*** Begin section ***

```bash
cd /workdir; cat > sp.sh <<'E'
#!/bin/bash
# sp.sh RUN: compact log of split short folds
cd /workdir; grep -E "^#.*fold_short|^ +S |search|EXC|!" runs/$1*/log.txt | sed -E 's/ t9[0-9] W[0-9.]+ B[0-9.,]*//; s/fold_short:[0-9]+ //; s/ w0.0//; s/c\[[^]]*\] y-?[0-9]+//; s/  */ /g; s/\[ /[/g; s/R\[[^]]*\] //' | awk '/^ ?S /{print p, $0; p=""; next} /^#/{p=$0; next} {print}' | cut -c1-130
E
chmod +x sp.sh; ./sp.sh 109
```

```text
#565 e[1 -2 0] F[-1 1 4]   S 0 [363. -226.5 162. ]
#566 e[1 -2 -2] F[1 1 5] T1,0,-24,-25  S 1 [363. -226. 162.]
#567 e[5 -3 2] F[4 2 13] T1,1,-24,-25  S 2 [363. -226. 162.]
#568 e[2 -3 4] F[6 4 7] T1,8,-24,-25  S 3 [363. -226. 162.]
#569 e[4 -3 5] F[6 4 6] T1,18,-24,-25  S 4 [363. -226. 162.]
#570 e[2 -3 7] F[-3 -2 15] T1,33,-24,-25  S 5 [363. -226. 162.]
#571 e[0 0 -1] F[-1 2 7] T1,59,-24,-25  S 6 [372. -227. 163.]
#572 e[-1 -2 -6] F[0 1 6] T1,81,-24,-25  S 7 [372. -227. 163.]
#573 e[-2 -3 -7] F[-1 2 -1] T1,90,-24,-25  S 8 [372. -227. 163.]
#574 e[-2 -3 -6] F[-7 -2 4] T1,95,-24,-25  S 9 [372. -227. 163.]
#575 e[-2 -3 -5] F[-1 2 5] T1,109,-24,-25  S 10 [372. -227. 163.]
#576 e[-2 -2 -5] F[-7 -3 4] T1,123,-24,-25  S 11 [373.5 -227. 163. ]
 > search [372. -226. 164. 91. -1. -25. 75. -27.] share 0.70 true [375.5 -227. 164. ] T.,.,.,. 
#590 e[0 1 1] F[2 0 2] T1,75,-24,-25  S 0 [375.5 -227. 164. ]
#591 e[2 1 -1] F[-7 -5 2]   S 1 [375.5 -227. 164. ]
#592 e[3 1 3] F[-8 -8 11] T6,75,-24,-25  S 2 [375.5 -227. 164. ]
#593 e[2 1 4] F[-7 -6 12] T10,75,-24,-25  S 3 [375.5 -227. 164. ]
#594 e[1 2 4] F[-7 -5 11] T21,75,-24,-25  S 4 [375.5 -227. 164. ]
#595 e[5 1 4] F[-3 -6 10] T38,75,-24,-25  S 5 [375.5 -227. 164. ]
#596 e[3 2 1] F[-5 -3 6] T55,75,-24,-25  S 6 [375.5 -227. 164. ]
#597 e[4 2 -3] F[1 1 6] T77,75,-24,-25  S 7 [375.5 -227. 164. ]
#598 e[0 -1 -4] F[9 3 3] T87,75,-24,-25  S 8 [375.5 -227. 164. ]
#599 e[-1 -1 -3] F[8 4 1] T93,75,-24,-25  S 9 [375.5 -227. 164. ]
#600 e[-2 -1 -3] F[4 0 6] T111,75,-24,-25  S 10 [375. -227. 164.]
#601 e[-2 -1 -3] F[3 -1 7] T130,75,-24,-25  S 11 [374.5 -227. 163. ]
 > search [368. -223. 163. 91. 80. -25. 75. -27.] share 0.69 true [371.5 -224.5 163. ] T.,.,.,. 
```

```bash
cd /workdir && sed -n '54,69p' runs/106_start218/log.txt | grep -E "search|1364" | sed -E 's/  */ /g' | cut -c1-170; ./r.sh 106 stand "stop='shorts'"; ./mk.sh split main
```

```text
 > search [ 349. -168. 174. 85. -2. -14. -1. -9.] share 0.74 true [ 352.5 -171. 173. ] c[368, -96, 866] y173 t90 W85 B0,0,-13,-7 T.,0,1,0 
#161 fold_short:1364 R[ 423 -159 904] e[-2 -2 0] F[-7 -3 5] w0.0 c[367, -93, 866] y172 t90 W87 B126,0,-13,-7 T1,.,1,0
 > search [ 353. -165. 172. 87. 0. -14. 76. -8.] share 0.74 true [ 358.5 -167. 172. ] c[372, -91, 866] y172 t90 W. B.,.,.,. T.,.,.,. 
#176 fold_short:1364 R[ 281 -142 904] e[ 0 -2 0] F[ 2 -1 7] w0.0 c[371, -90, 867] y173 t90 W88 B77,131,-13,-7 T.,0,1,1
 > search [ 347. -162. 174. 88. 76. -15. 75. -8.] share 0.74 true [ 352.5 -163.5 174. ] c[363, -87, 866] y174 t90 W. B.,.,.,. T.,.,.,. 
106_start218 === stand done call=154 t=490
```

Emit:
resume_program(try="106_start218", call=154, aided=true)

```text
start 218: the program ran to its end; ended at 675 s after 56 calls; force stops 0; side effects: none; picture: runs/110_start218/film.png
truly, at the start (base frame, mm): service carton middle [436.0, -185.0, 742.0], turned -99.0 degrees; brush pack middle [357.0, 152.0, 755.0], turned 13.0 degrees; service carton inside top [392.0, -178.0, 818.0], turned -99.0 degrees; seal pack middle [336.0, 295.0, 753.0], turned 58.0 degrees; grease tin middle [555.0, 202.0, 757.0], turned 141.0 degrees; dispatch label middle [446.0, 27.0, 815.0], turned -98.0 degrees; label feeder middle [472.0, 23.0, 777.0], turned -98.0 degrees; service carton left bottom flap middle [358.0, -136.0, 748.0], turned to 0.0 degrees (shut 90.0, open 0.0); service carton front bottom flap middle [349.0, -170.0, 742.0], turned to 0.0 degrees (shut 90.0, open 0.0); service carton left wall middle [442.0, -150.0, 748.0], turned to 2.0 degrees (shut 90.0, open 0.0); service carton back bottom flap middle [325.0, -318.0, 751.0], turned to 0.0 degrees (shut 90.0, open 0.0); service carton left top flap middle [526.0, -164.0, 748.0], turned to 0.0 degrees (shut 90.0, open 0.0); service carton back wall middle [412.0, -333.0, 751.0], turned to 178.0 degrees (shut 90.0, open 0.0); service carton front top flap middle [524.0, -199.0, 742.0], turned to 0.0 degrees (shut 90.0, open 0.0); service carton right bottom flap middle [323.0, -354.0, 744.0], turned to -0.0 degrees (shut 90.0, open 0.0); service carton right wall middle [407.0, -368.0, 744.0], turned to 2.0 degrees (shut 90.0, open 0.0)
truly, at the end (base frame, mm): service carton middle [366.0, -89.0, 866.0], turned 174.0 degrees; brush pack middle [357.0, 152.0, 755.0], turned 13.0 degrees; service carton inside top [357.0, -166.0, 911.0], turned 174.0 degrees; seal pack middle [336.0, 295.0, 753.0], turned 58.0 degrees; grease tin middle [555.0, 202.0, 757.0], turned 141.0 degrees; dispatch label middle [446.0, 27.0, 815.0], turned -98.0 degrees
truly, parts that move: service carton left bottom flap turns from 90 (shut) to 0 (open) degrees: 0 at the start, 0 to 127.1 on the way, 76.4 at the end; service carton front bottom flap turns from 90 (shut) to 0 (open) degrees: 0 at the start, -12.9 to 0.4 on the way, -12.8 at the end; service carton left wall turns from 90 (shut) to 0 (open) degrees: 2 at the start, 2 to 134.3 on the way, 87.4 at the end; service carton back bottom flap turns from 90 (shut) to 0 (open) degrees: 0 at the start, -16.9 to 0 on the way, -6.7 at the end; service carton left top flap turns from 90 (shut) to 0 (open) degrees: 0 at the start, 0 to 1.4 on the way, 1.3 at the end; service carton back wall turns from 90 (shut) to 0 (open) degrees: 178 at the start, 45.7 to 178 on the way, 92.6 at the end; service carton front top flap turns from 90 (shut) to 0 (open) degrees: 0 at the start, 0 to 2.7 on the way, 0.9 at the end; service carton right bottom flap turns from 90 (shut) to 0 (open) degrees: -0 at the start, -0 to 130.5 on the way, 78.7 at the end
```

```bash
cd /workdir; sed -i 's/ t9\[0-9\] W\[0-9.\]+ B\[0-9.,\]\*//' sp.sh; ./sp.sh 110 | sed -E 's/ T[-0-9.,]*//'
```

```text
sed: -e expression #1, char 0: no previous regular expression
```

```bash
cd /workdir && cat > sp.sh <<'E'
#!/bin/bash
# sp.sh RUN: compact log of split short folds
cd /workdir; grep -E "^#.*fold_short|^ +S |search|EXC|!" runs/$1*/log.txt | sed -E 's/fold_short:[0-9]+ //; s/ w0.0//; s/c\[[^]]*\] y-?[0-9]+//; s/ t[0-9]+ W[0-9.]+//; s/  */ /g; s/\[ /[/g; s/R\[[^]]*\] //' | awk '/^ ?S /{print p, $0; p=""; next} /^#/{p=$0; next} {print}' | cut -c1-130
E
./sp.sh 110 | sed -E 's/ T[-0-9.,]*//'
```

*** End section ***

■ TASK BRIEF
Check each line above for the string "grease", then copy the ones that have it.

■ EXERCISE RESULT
truly, at the start (base frame, mm): service carton middle [436.0, -185.0, 742.0], turned -99.0 degrees; brush pack middle [357.0, 152.0, 755.0], turned 13.0 degrees; service carton inside top [392.0, -178.0, 818.0], turned -99.0 degrees; seal pack middle [336.0, 295.0, 753.0], turned 58.0 degrees; grease tin middle [555.0, 202.0, 757.0], turned 141.0 degrees; dispatch label middle [446.0, 27.0, 815.0], turned -98.0 degrees; label feeder middle [472.0, 23.0, 777.0], turned -98.0 degrees; service carton left bottom flap middle [358.0, -136.0, 748.0], turned to 0.0 degrees (shut 90.0, open 0.0); service carton front bottom flap middle [349.0, -170.0, 742.0], turned to 0.0 degrees (shut 90.0, open 0.0); service carton left wall middle [442.0, -150.0, 748.0], turned to 2.0 degrees (shut 90.0, open 0.0); service carton back bottom flap middle [325.0, -318.0, 751.0], turned to 0.0 degrees (shut 90.0, open 0.0); service carton left top flap middle [526.0, -164.0, 748.0], turned to 0.0 degrees (shut 90.0, open 0.0); service carton back wall middle [412.0, -333.0, 751.0], turned to 178.0 degrees (shut 90.0, open 0.0); service carton front top flap middle [524.0, -199.0, 742.0], turned to 0.0 degrees (shut 90.0, open 0.0); service carton right bottom flap middle [323.0, -354.0, 744.0], turned to -0.0 degrees (shut 90.0, open 0.0); service carton right wall middle [407.0, -368.0, 744.0], turned to 2.0 degrees (shut 90.0, open 0.0)
truly, at the end (base frame, mm): service carton middle [366.0, -89.0, 866.0], turned 174.0 degrees; brush pack middle [357.0, 152.0, 755.0], turned 13.0 degrees; service carton inside top [357.0, -166.0, 911.0], turned 174.0 degrees; seal pack middle [336.0, 295.0, 753.0], turned 58.0 degrees; grease tin middle [555.0, 202.0, 757.0], turned 141.0 degrees; dispatch label middle [446.0, 27.0, 815.0], turned -98.0 degrees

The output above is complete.